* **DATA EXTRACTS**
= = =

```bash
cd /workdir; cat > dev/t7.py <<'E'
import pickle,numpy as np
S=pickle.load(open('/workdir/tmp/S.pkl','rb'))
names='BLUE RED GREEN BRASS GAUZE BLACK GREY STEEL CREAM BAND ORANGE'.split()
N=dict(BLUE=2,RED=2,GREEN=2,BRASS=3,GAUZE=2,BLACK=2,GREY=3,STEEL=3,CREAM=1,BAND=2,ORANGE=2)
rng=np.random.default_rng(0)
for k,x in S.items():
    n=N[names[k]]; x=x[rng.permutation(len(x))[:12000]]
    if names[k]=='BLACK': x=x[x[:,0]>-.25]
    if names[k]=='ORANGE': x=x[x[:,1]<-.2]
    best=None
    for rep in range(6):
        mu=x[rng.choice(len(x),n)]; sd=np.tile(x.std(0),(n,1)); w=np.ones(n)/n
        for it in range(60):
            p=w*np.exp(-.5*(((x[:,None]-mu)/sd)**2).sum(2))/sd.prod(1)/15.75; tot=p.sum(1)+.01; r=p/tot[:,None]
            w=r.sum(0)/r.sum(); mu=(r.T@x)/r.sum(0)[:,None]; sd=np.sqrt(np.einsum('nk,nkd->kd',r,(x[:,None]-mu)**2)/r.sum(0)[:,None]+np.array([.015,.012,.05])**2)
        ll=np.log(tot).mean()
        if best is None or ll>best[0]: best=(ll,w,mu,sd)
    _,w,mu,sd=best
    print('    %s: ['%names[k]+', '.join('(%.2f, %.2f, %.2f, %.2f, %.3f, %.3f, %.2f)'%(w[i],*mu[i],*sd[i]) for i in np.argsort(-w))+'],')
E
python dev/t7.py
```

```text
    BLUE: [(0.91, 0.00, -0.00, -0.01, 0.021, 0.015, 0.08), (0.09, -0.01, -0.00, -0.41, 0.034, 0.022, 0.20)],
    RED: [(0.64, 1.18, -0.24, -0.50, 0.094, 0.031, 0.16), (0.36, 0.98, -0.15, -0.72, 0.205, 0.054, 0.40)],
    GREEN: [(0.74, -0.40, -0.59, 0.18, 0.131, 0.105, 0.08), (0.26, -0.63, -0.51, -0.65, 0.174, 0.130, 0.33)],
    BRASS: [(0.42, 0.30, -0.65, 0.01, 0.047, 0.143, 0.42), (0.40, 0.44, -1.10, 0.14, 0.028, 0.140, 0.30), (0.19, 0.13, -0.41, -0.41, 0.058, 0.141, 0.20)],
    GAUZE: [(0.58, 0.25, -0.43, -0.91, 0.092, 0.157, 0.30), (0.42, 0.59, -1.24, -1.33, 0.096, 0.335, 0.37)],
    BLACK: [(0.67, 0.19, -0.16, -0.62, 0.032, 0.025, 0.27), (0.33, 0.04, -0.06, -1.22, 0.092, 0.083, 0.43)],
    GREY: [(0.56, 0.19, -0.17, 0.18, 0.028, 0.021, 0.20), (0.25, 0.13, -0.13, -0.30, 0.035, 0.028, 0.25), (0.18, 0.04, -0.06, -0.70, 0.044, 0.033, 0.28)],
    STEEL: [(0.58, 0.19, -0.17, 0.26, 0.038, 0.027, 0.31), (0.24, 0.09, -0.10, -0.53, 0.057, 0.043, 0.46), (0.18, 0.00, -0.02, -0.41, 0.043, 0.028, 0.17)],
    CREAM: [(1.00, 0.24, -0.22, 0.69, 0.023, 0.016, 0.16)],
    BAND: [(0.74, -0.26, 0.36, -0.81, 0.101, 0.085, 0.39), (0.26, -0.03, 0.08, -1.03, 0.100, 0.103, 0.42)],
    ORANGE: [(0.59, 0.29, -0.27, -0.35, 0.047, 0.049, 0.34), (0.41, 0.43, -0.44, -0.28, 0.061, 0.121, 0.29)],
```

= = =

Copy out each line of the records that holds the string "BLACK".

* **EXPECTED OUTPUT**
names='BLUE RED GREEN BRASS GAUZE BLACK GREY STEEL CREAM BAND ORANGE'.split()
N=dict(BLUE=2,RED=2,GREEN=2,BRASS=3,GAUZE=2,BLACK=2,GREY=3,STEEL=3,CREAM=1,BAND=2,ORANGE=2)
    if names[k]=='BLACK': x=x[x[:,0]>-.25]
    BLACK: [(0.67, 0.19, -0.16, -0.62, 0.032, 0.025, 0.27), (0.33, 0.04, -0.06, -1.22, 0.092, 0.083, 0.43)],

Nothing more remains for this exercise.